Ucapan ayah kembali membuat Lucas menunduk. Ia sangat takut jika adik kecilnya itu kembali meninggalkannya lagi seperti saat itu.
Kemarin, saat Lucas baru saja menyelesaikan jam mata kuliahnya, papa menghubunginya dan menyuruhnya untuk segera kerumah sakit. Berita tentang kecelakaannya raga berhasil meremukkan hatinya.
Ia menangis meraung di depan ICU yang hanya ada ayah disana. Ayah, pun hanya mampu memeluknya, menenangkannya walaupun raut wajah ayah tidak bisa membohonginya.

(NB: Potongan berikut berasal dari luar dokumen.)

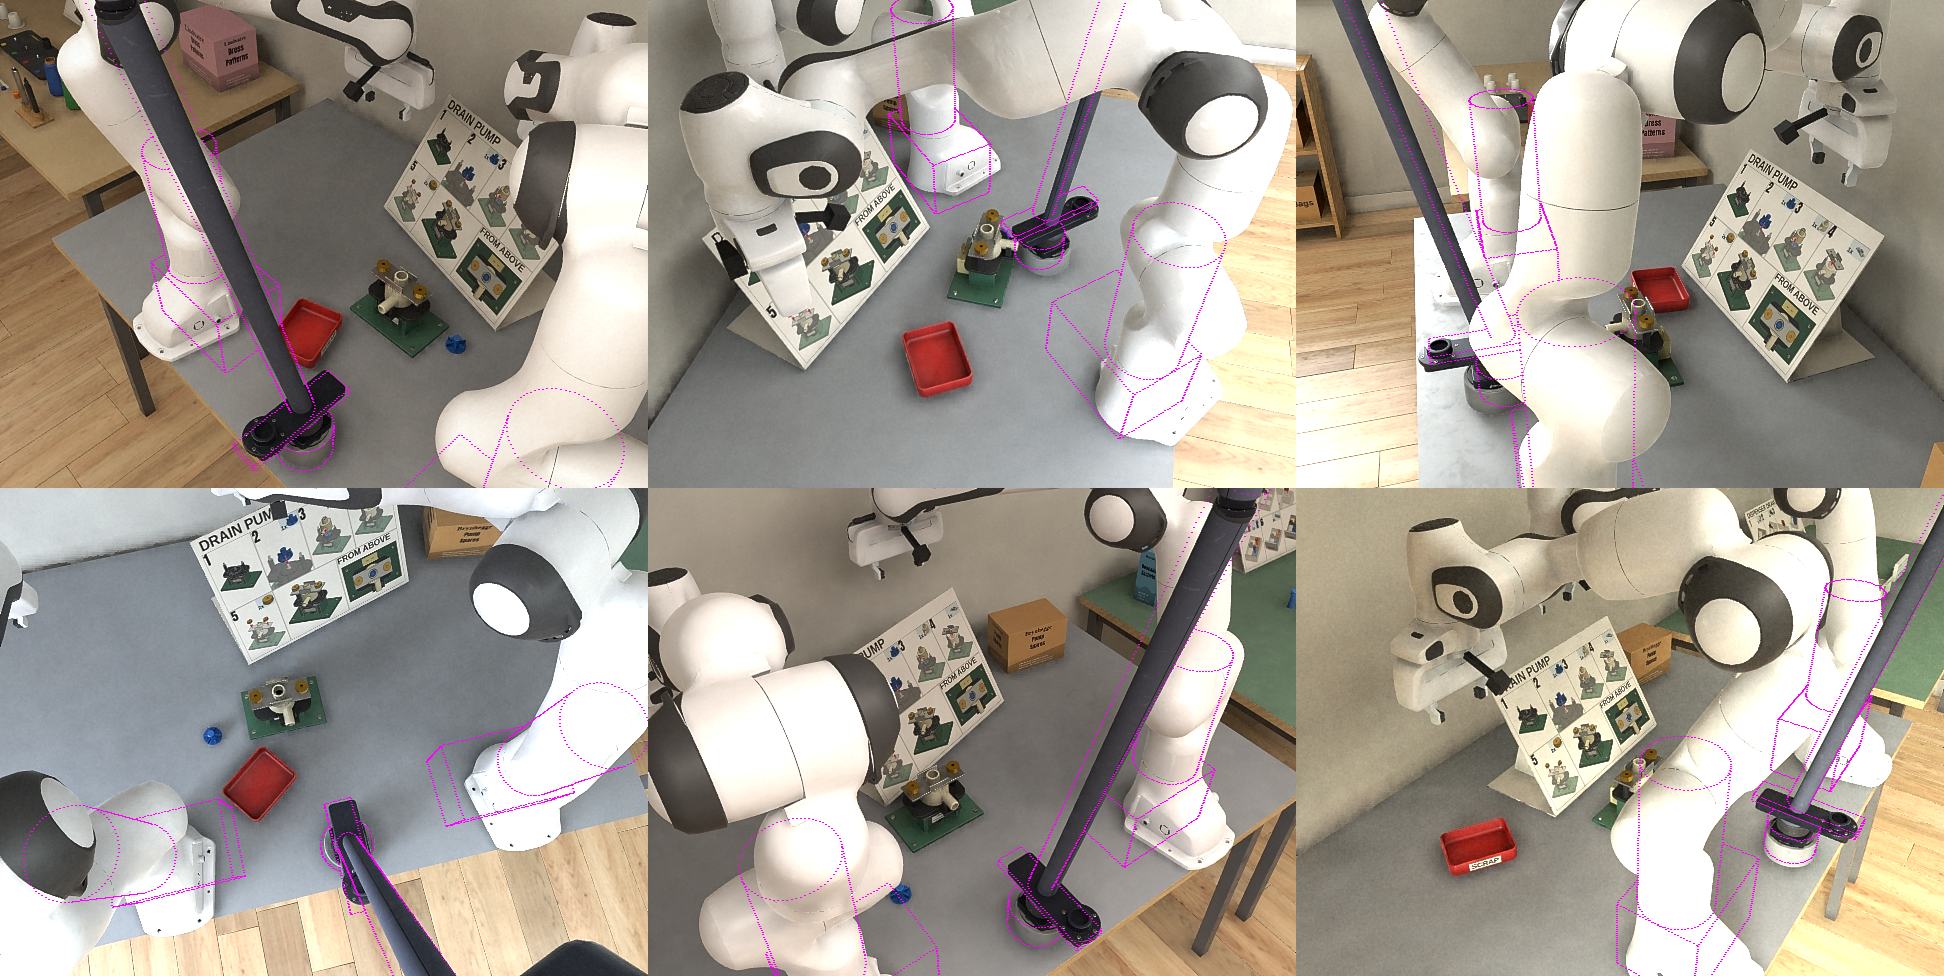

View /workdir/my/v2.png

"Lucas, hey.. kenapa diam saja? Ayo dimakan nanti makanannya dingin." Daniel mengerti, sangat amat mengerti. Sejak Daniel bercerai dengan mantan istrinya dan sejak kejadian yang membuat bungsunya harus selalu di pantau psikolog, Lucas lah yang menjadi teman main bungsunya.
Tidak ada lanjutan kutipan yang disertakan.